A high level of water service looks very similar to the public utility serving your home, with 24/7 piped water to every single household; with a water meter installed at the home and a monthly water bill that supports the long-term maintenance of a system; with trained community members who manage their own system in perpetuity.

When water is available in the home, families experience a complete solution that includes a kitchen faucet, a toilet, and a shower. Not to mention, a cup of coffee, as Maria, a 78-year-old grandmother from Las Canadas, Honduras reminded me in January, "Now I begin my day with a cup of coffee rather than a walk for water.” Piped water ends the walk for water.
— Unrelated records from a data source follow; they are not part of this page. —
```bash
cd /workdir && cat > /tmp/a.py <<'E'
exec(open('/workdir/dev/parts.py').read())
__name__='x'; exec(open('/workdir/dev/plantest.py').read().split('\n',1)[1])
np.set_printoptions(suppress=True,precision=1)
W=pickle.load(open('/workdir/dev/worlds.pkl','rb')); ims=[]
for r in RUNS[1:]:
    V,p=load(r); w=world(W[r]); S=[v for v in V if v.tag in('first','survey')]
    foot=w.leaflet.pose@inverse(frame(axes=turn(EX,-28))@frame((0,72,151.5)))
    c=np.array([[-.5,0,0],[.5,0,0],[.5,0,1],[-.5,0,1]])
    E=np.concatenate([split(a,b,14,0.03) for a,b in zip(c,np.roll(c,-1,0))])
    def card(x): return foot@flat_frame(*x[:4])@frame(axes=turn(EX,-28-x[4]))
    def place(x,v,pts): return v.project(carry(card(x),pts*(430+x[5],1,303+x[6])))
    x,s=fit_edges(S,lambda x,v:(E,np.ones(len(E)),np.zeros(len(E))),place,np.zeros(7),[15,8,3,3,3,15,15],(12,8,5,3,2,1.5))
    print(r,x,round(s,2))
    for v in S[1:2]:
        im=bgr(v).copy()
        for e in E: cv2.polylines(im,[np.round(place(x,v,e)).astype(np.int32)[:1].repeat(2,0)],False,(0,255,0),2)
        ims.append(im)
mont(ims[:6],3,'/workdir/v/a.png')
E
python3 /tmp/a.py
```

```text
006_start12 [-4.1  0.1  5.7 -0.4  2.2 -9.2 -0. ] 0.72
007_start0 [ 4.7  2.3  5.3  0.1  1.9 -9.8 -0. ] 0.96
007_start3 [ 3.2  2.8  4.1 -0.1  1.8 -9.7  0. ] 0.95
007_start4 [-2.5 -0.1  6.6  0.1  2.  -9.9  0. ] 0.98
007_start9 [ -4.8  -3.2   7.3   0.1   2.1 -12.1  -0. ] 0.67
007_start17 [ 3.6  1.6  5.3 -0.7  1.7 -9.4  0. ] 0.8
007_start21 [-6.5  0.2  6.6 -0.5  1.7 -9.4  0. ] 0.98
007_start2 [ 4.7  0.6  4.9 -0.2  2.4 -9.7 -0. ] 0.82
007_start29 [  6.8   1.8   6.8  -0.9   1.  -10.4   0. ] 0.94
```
Donors have an important role to play in changing the status quo for the over 2 billion people stranded in extreme poverty, by not only carefully researching where they choose to invest, but by advocating for poor people without a voice. When donors demand that the water sector provide only the highest quality complete solutions, together, we will end the global water crisis.

The highest quality solutions might not be the least expensive, but this is not the time for bargain shopping. In the water sector, we need to move away from using cost/person to measure impact and instead invest in programs and projects that meet quantity and quality standards and have proven they are sustainable over the long-term. Up to $10 billion dollars are wasted annually as a result of poor investment decisions. If this funding were redirected to piped water systems, we could cover Sub-Saharan Africa in less than 20 years.

If only the highest-quality services are good enough for us, why aren’t they equally good for the home of a peasant farmer or a migrant in living in the urban slum settlements.

When we make smart investments up-front in the water sector, we set communities up to address other development needs. Once water is no longer the all-consuming focus of the day, girls can attend school, women can earn an income, and families can move beyond the grips of extreme poverty.

Water is the foundation. Let’s get it right the first time.